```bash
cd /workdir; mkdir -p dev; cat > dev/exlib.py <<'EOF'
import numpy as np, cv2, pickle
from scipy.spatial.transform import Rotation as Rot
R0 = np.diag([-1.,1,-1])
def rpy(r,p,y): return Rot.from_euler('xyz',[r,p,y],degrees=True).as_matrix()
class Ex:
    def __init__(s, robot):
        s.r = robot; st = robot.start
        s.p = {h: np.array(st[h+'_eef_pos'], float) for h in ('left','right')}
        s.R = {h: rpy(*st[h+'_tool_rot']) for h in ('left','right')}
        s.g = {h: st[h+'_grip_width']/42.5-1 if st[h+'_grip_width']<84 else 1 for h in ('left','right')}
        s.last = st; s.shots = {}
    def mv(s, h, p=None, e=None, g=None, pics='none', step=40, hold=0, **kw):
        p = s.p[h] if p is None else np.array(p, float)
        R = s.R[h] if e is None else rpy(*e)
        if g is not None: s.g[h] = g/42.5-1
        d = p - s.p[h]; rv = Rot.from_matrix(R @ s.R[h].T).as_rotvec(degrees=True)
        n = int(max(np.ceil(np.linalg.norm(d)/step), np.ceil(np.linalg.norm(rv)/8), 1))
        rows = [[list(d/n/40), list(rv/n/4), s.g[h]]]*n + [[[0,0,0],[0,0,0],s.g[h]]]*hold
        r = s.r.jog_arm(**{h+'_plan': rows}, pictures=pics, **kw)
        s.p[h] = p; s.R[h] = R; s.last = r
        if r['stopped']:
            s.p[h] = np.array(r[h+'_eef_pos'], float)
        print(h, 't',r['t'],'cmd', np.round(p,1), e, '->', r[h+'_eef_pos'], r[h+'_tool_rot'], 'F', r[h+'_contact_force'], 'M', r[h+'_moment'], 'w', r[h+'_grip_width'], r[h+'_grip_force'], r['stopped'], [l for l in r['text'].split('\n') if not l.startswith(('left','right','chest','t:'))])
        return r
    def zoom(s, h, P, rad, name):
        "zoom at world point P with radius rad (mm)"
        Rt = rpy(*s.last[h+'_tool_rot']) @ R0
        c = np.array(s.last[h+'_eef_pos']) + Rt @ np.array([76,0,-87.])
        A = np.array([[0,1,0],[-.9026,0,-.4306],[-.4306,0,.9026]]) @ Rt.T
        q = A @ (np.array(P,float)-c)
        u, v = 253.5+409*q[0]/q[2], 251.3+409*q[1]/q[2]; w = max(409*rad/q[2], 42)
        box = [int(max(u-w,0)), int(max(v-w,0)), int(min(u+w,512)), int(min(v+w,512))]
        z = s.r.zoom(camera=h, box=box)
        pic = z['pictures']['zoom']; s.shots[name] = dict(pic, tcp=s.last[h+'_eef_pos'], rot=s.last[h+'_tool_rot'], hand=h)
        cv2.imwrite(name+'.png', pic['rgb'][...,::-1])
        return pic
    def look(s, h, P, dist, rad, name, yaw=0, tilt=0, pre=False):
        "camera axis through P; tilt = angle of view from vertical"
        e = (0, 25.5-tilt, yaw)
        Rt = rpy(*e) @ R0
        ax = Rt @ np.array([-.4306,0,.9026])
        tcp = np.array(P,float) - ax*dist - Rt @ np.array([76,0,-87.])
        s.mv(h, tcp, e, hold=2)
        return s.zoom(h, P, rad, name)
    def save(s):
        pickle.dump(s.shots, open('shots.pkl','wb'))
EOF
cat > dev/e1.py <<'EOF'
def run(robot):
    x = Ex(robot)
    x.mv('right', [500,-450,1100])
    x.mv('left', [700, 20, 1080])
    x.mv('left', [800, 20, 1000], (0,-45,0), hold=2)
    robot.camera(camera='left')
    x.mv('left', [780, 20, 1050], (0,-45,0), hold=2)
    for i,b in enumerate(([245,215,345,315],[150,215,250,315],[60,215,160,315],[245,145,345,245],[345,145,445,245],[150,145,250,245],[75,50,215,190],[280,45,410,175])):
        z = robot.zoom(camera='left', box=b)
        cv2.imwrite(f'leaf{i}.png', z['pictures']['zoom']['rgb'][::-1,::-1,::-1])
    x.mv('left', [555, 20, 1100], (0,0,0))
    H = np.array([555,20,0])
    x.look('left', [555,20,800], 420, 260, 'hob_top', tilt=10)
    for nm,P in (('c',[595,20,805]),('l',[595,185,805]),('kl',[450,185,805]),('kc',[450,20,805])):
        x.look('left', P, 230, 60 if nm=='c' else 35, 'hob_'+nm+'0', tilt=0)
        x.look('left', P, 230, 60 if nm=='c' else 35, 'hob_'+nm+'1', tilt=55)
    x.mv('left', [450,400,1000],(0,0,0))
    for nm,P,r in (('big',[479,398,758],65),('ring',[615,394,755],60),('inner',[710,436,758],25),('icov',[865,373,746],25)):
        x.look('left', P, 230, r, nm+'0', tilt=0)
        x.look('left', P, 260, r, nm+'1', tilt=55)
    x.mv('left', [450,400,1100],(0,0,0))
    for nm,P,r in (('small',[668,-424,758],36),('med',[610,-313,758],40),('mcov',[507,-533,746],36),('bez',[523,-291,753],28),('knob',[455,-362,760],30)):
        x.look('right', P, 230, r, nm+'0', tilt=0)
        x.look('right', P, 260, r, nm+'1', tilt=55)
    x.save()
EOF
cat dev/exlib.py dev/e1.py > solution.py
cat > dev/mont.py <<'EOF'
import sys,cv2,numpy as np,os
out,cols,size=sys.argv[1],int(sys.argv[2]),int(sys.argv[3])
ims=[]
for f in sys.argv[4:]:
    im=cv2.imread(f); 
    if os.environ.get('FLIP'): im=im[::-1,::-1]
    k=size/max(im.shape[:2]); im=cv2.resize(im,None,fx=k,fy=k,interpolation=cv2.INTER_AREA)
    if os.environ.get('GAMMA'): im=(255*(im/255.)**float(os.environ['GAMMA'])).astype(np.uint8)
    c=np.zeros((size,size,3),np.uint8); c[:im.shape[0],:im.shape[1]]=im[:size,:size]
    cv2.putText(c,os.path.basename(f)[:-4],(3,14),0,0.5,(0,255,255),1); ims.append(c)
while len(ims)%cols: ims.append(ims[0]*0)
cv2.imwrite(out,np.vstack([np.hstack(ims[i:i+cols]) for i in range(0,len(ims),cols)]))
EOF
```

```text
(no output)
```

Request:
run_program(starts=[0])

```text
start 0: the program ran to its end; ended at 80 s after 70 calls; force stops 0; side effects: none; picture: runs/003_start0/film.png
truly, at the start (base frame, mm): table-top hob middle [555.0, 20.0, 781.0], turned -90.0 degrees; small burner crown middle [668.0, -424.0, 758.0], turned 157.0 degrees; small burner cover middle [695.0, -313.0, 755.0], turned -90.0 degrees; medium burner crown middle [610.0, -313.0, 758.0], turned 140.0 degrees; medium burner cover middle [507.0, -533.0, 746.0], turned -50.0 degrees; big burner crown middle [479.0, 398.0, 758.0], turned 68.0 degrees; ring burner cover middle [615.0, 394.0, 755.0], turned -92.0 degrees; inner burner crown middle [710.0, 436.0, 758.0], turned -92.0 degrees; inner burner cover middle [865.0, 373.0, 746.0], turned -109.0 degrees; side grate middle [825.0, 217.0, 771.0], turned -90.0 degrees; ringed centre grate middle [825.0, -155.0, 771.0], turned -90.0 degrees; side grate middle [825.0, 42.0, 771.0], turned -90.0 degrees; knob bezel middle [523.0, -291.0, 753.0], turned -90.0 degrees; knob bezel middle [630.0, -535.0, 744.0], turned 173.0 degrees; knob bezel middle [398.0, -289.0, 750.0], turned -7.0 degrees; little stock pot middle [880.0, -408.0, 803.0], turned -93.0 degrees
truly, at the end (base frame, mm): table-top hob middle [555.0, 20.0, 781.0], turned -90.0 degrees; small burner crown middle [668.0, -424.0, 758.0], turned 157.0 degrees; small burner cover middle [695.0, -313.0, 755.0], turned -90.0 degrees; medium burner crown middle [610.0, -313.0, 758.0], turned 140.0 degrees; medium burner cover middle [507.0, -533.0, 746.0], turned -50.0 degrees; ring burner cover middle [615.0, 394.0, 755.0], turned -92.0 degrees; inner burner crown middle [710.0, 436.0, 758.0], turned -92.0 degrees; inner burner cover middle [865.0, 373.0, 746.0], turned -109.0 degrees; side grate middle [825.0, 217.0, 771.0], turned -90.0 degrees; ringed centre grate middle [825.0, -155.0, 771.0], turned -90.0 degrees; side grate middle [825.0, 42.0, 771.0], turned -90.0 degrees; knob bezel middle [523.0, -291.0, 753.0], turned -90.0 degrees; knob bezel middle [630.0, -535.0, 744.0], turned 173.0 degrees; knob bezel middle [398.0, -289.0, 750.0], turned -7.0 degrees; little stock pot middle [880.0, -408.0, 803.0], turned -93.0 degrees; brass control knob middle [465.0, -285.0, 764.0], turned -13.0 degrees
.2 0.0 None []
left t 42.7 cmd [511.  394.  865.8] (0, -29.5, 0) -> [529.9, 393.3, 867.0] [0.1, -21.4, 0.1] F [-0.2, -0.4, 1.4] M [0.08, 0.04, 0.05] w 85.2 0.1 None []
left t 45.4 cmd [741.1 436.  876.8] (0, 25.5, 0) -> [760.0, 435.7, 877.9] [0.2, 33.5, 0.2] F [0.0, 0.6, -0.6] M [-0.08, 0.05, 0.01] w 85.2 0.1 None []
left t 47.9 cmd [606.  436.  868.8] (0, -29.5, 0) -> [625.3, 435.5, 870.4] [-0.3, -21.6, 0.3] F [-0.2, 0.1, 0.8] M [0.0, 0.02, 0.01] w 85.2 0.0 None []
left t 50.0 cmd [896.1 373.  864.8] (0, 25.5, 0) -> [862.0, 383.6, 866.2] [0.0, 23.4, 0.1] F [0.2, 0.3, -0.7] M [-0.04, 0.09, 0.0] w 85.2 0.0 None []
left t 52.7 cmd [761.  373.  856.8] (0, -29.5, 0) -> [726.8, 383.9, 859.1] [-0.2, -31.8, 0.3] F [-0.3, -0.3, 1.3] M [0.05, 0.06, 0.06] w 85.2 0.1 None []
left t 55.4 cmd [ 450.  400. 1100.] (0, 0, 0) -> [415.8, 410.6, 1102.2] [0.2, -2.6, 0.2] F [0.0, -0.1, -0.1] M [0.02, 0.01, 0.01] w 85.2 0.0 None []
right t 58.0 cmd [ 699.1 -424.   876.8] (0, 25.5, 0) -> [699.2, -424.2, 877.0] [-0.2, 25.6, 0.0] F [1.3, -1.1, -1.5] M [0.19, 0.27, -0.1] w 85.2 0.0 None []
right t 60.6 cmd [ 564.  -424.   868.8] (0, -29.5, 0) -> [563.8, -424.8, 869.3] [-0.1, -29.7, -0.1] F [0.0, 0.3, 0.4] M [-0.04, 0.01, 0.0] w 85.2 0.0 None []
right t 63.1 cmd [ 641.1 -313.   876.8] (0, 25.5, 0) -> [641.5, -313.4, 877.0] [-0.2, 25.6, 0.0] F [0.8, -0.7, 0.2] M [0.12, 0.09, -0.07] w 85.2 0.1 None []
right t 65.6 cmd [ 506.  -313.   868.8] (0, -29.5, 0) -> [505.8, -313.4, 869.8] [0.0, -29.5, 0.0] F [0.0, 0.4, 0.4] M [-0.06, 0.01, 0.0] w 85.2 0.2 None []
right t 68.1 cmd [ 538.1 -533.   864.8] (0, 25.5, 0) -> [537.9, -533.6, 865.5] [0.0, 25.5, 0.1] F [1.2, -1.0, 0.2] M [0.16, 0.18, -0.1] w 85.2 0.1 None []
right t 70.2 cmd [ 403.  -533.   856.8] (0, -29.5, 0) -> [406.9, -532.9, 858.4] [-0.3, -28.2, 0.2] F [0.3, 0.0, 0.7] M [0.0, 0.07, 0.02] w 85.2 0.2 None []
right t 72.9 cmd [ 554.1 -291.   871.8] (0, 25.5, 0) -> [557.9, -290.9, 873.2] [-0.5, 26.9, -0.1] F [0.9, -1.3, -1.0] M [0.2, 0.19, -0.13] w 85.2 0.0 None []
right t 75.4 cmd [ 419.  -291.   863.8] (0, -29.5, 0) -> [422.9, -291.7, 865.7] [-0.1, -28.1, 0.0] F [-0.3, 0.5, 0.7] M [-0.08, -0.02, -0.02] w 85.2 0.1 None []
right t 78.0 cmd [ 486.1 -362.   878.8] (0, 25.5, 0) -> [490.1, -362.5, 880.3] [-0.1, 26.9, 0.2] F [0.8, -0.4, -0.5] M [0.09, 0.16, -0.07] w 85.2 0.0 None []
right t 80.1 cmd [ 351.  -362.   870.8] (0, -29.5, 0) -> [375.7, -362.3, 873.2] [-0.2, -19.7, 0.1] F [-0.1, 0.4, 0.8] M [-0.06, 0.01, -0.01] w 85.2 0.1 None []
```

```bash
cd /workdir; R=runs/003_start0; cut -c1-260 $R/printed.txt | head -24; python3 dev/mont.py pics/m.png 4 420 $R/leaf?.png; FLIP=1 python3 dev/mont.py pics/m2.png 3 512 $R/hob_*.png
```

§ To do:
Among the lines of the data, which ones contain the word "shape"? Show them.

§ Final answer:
    k=size/max(im.shape[:2]); im=cv2.resize(im,None,fx=k,fy=k,interpolation=cv2.INTER_AREA)
    c=np.zeros((size,size,3),np.uint8); c[:im.shape[0],:im.shape[1]]=im[:size,:size]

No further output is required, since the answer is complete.